7.2 The third group of features was considered obvious (3.2.3) in order to solve the problem of "improving the robustness of determining the end of the cab". This was because "[d]etermining objects in signals by comparing measured heights, lengths and shape contours of objects with known ranges/ templates for said features is the first, most basic, commonly known approach - see e.g. D4 sect.1.2 par.1. In the case of D1, in the context of Fig.16, par. 88-90 this results in features I', m', n' and h2."
8. The Board disagrees at least with the assessment of the obviousness of the last group of features. This is because the problem solved is not one of classification (which is what D4 discusses) of the head truck type, wherein it may be obvious to compare "measured heights, lengths and shape contours of objects with known ranges/ templates", but one of a detection of a feature point that may later be used for classifying the object.
8.1 The claimed method defines first detecting a point by height difference by going through the columns in a sequential manner and then confirming its validity by the defined comparisons. It can be said that the claimed method relies on a set of properties of the entire object, i.e. the truck head, in order to confirm the detection of a specific feature point, i.e. its end, which is otherwise the most critical one, because the driver can no longer be present after this point.
8.2 Should the skilled person use D4 in the context of D1, it may use different lengths and shapes to classify parts of the obtained profile (see figure 16B in D1) as a truck head or not, but the Board sees no obvious reason for it to proceed, as claimed, in a staged manner, i.e. point detection, then confirmation of the point by classification.

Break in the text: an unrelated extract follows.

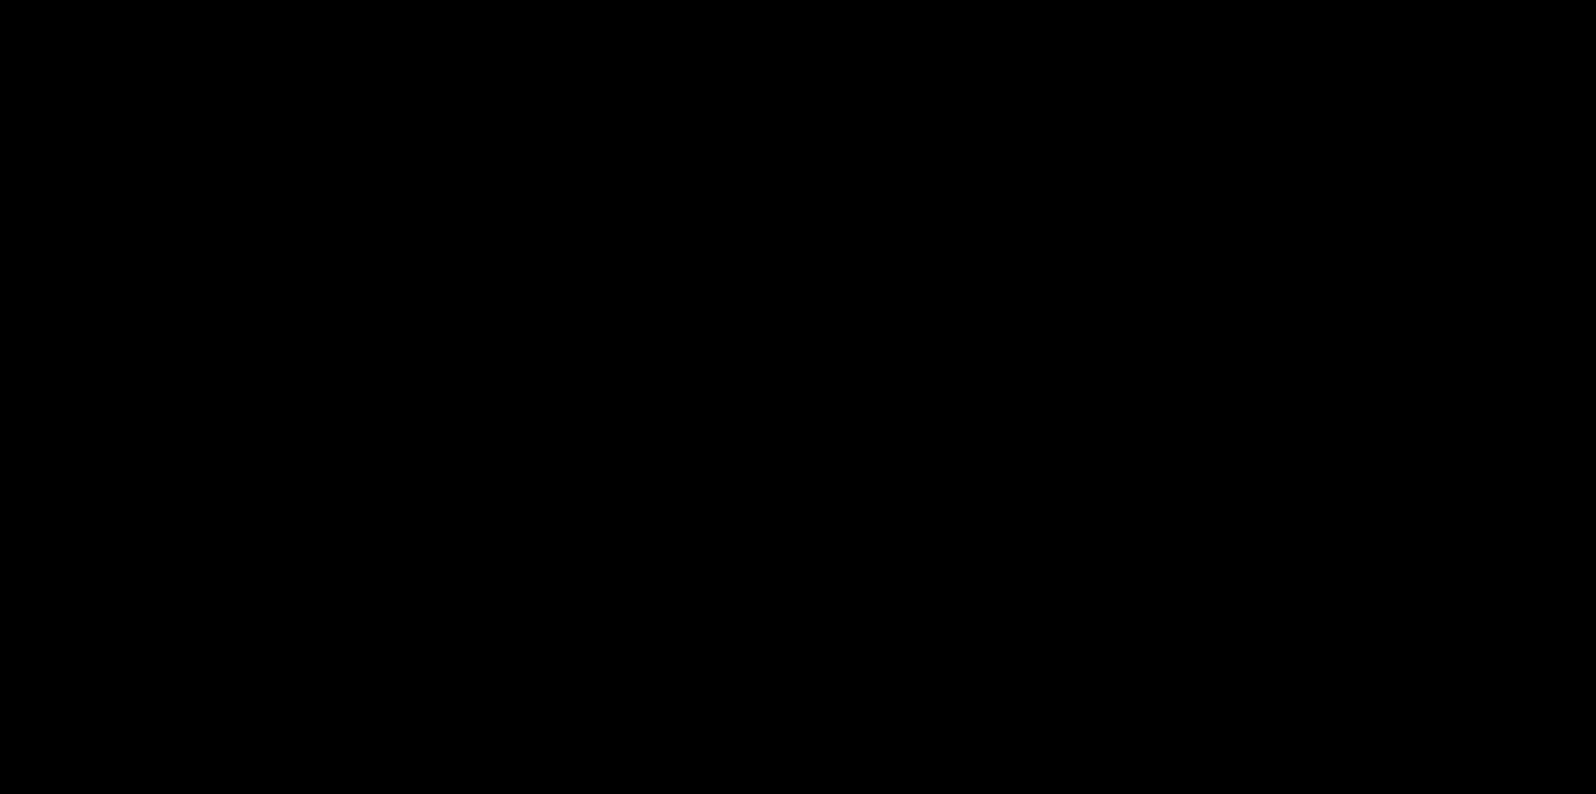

9. Therefore, the Board considers that the claimed matter is not obvious starting from D1 in view of D4. Nor is it obvious in view of, or starting from, D3, which does not discuss the gap detection at all. The Board is also satisfied, that, by controlling radiation as a function of whether the head or the cargo portion is radiated, as claimed, the claimed invention solves the technical problem of reducing the driver's exposure to radiation. An inventive step is therefore acknowledged.
For these reasons it is decided that:
1. The decision under appeal is set aside.
2. The case is remitted to the first instance with the order to grant a patent on the basis of the following documents:
- claims 1-10 as filed on 10 February 2023;
- description pages 1-13 as filed on 7 February 2023; and
- drawings 1 and 2 as originally filed (on a single page).